There’s been some buzz in and out of the auto industry that the Consumer Electronics Show (CES) is stealing the thunder from Detroit. This year at least, the Motor City show didn’t disappoint, thanks to a tremendous push from various automakers in tech.
While automation was on everyone’s lips, the biggest movement is coming in electrification. Several automakers made big announcements in this area, joining a growing movement in the industry that’s already being pushed along by Toyota, Volkswagen, BMW, and GM. Strap in, because there’s a lot of exciting ground to cover here.
Blue Oval Goes In
Ford has a huge command in the auto industry. As one of the original Big Three, the Blue Oval has a big influence not only in North America, but also in Europe and Asia. That’s why the announcement that the automaker will invest $11 billion into electrification by 2022 is such a big deal.
That money isn’t just going into research. Ford will be putting rubber to the road with 40 hybrid or completely electric vehicles within four years. Yes, that number exceeds how many models Ford sells domestically, but it has a whole product portfolio internationally to electrify.
This announcement isn’t a complete surprise. New CEO Jim Hackett said in October the company would be shifting investments away from internal combustion engines, pouring that money into electrification instead.
Among the vehicles getting the electrified treatment will be the iconic Mustang and F-150. Sixteen of the 40 will be fully electric, with the others using various hybrid systems. A mysterious new performance battery-electric vehicle called the Mach 1 is coming in 2020, but Ford wouldn’t give any more info about it. The Mach 1 name has been used for the Mustang lineup since 1969, so this move probably wasn’t taken lightly.
Oh yes, Mercedes-AMG used Detroit to make a big electrification announcement of its own. It will be launching hybrid versions of every Mercedes-AMG 53 Series model, because that’s about the only way to make them more insanely quick.
The new 48-volt hybrid assist pairs up with the turbocharged 3.0-liter straight-six engine. Total system output is impressive at 457 horsepower.
This move will also push the Germans further toward complete electrification.
Ram joined the electrification party, announcing the 2019 Ram 1500s with the 3.6-liter Pentastar V-6 or 5.7-liter Hemi V-8 will use a new eTorque mild hybrid system. That means a belt-driven motor generator, plus a 48-volt battery pack can jump in to add torque as needed, smooth out the start/stop system, and recapture energy from braking.
Since it’s a truck, extra torque is always helpful. With the V-6 engine, the system adds as much as 90 lb.-ft. of torque. With the Hemi, that figure jumps to 130 lb.-ft. That means the truck can handle a max 2,300 pounds in the payload and tow up to 12,750 pounds. Impressive, to say the least.
This will introduce hybrid tech to a segment of the market where it’s been glaringly absent.

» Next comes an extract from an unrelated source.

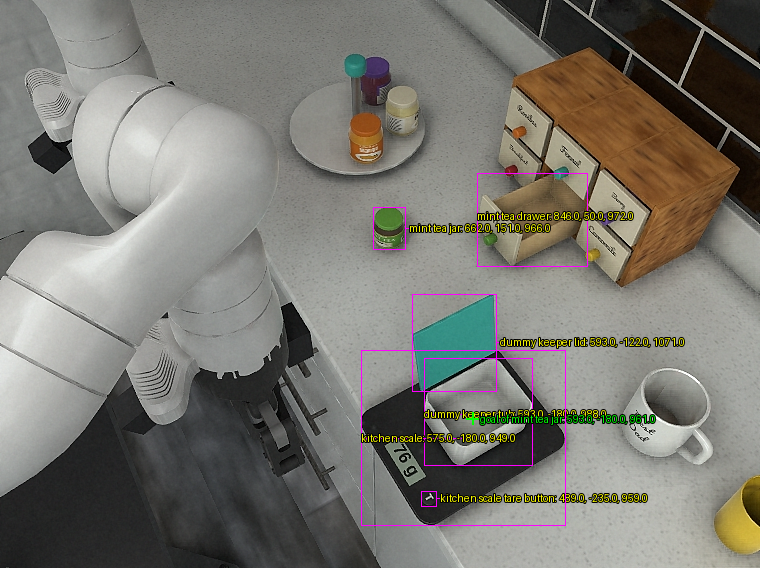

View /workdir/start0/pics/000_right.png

Hyundai made a big announcement during the same week, but not in Detroit. It pledged to invest $22 billion in five years, with electrification high on the list of where that money is going.
We don’t know exactly how that will play out. Hyundai and Kia have both produced a few hybrid and fully-electric models, but it sounds like the number will increase dramatically.
Infiniti of Possibilities
Nissan’s luxury arm, Infiniti, will push electrification big in the near future. All new models launched starting in 2021 will be hybrids or fully electric, except for large SUVs. The hybrids will use an e-Power setup, which is like the Chevy Volt’s. The car moves under the power of an electric motor, but a gasoline engine works as a power generator to replenish the battery as needed.
No doubt, this push will be seen in the Nissan, Renault, and Mitsubishi lineups before too long. Considering Renault-Nissan is one of the biggest automotive organizations in the world, this will have a huge effect.
The Prancing Pony
Finally, the Italian stallion, Ferrari itself, is saying it will make moves toward electrification. Funny enough, with the LaFerrari, the company showed that hybrid tech doesn’t have to be used on boring cars, but then it cooled on using it further.
The plan, says company chairman Sergio Marchionne, is to make a fully-electric supercar. Before then, Ferrari will make several hybrid models. He dropped that bomb in Detroit to Bloomberg, and purists aren’t happy. But, change is exactly what’s happening in the auto industry, no matter who tries to stand in the way. The best thing to do is adapt and move with the trend.
If you think automakers are moving like a fire’s been lit under them, you’re right. No, it’s not Tesla turning up the heat, despite media coverage trying to make it seem so. Instead, it’s the fact that China, France, India, and the UK have all put a deadline on ending the sale of internal combustion engines.